Microlocal Geometry in Gauge Theory

规范理论中的微局域几何

• 批准号: 1502178
• 负责人: David Nadler
• 金额: $ 31.2万
• 依托单位: University of California-Berkeley
• 依托单位国家: 美国
• 项目类别: Continuing Grant
• 财政年份: 2015
• 资助国家: 美国
• 起止时间: 2015-07-01 至 2019-06-30
• 项目状态: 已结题
• 来源: https://www.nsf.gov/awardsearch/showAward?AWD_ID=1502178&HistoricalAwards=false
• 关键词: Microlocal; Geometry; Gauge; Theory

The research supported by this grant lies at the crossroads of mathematics and physics. It aims to apply ideas originating in quantum field theory to problems in representation theory. A main theme is the study of Fourier-type symmetries not evident from traditional viewpoints. Another theme is the description of complicated homotopical constructions in intuitive combinatorial terms. The primary tools developed and applied belong to microlocal geometry, a subject with a rich history going back to classical mechanics. A broad goal is the education of students in the new frontiers of this rapidly developing direction. There will also be ample opportunities for outreach to other fields and for increased public engagement with mathematics. Specific projects include an elliptic theory of character sheaves for loop groups, a categorical Verlinde formula along with marked genus zero calculations, and a combinatorial model of microlocal sheaves. The methods involve the traditional microlocal geometry of differential equations and constructible sheaves, as well as the new homotopical microlocal geometry of coherent sheaves found within derived algebraic geometry. Applications include new geometric Langlands correspondences in genus zero and genus one, and calculations with combinatorial models of microlocal sheaves.

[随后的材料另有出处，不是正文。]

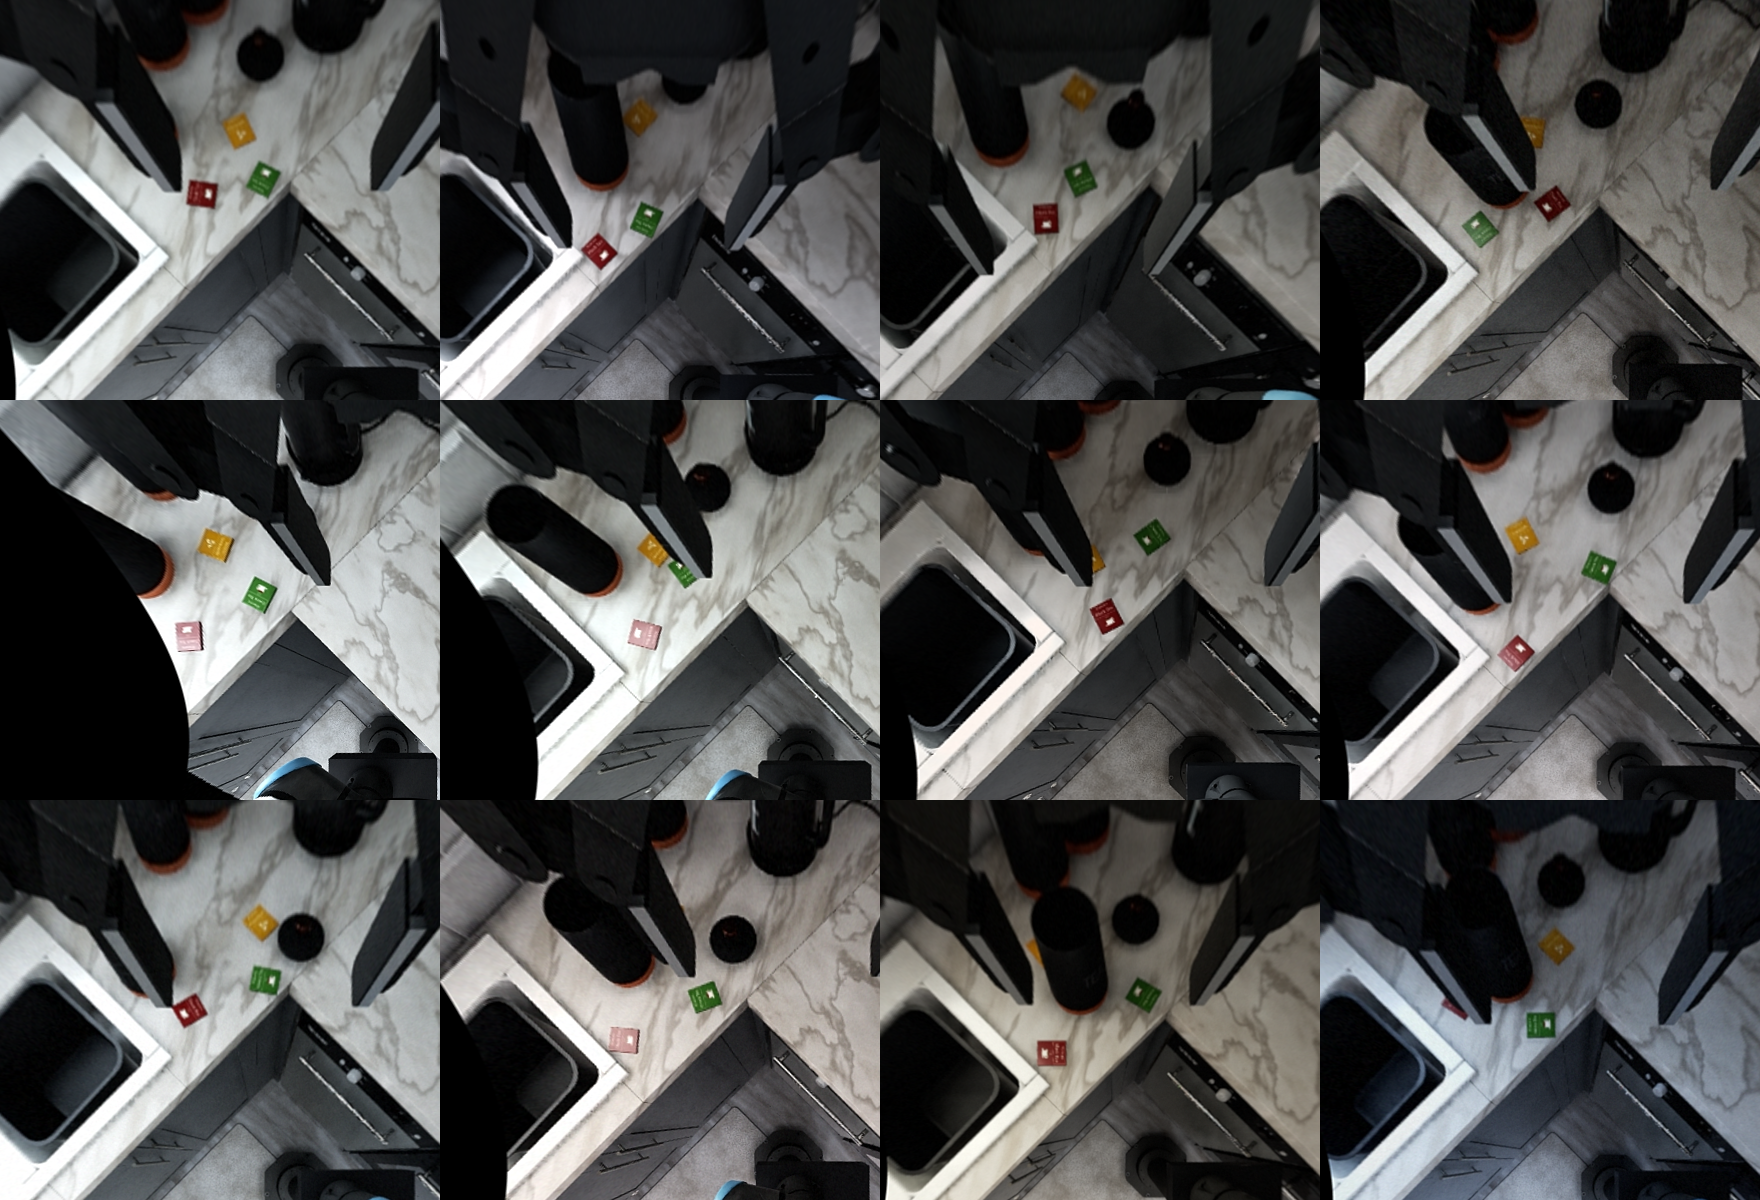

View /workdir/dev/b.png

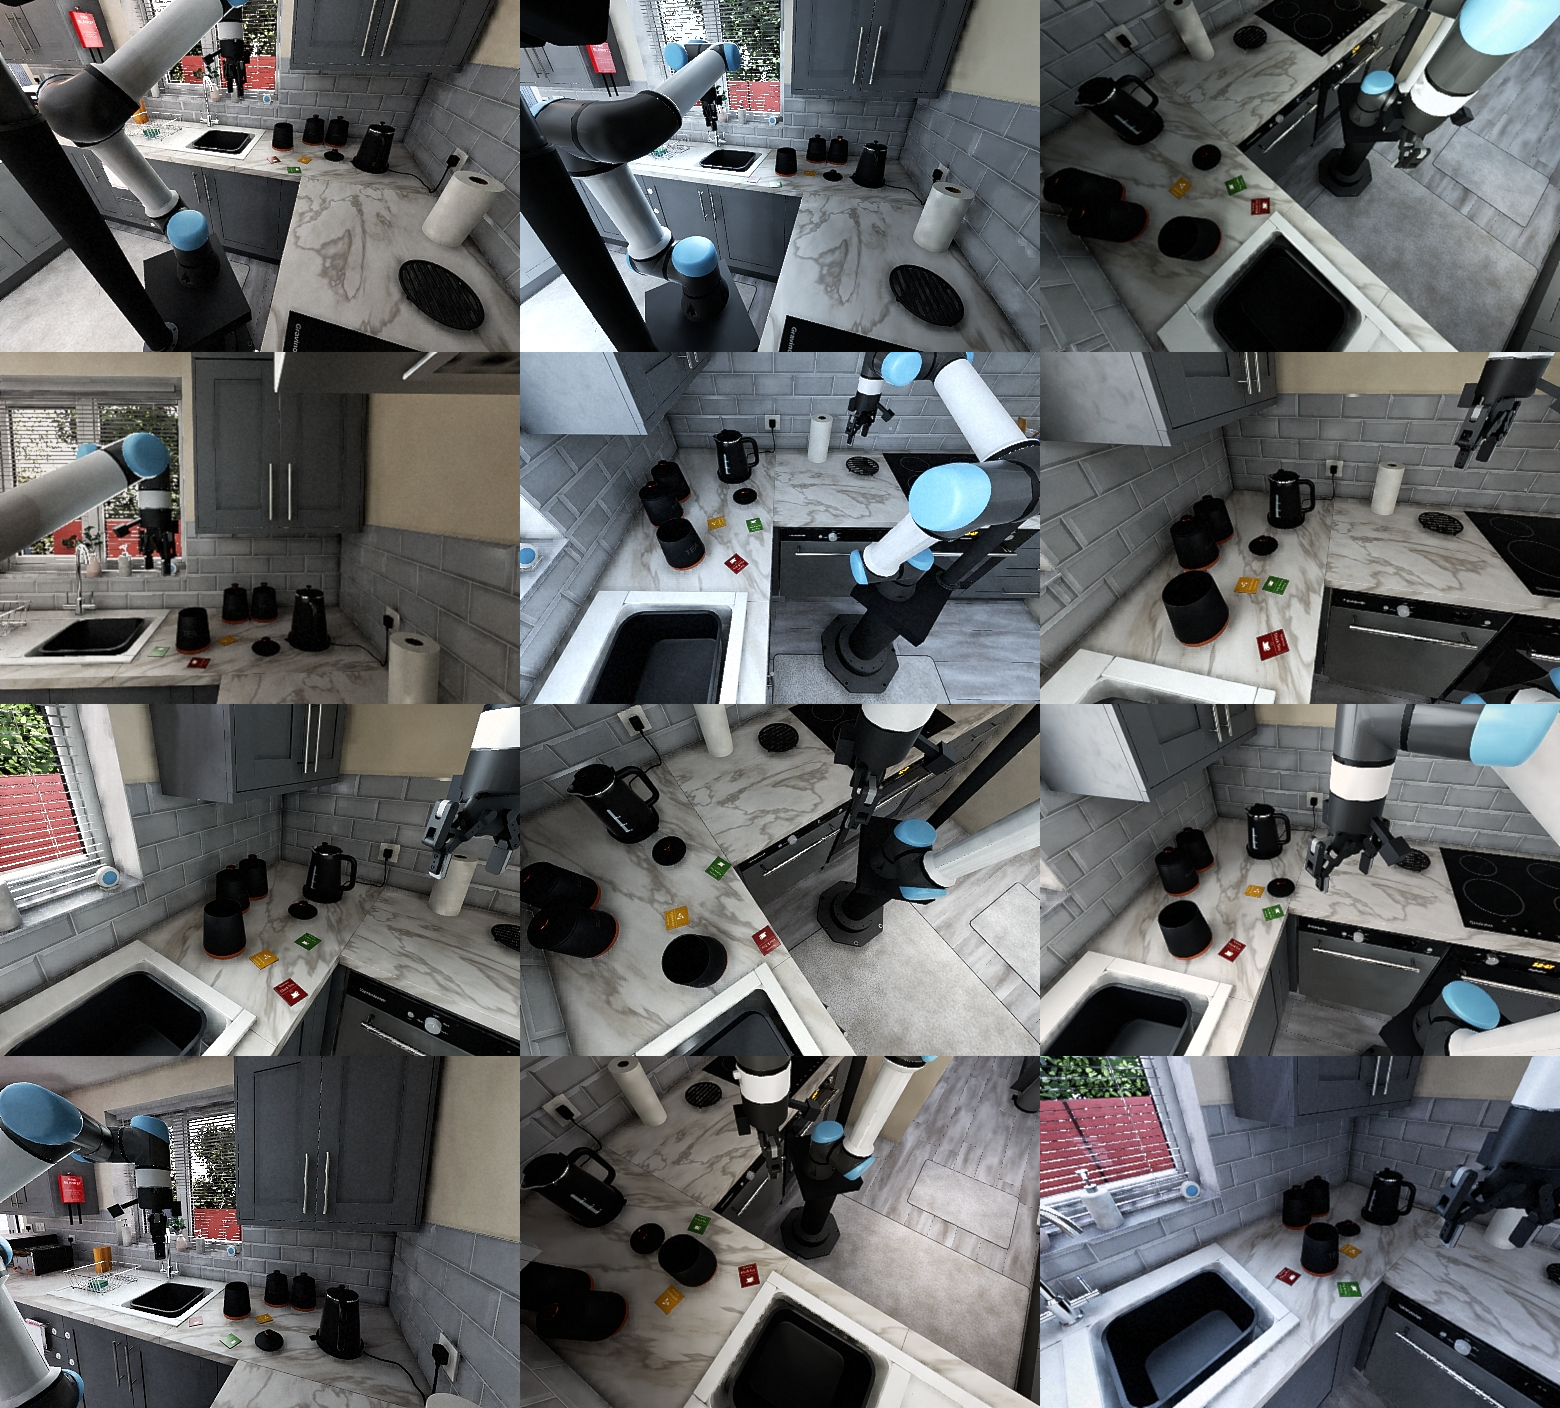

这笔拨款支持的研究处于数学和物理的十字路口。它的目的是将起源于量子场论的思想应用于表象理论中的问题。一个主要的主题是研究傅立叶类型的对称性，这在传统观点中并不明显。另一个主题是用直观的组合术语描述复杂的同伦结构。开发和应用的主要工具属于微域几何，这是一门具有丰富历史的学科，可以追溯到经典力学。一个广泛的目标是在这个快速发展的方向的新前沿教育学生。还将有大量机会扩大到其他领域，并增加公众对数学的参与。具体项目包括用于循环群的特征线的椭圆理论、分类的Verlinde公式以及标记亏格零的计算，以及微局部线的组合模型。这些方法涉及到微分方程组和可构造层的传统微局部几何，以及在派生代数几何中发现的相干层的新的同伦微局部几何。应用包括新的亏格0和亏格1上的几何朗兰兹对应，以及微局部层的组合模型的计算。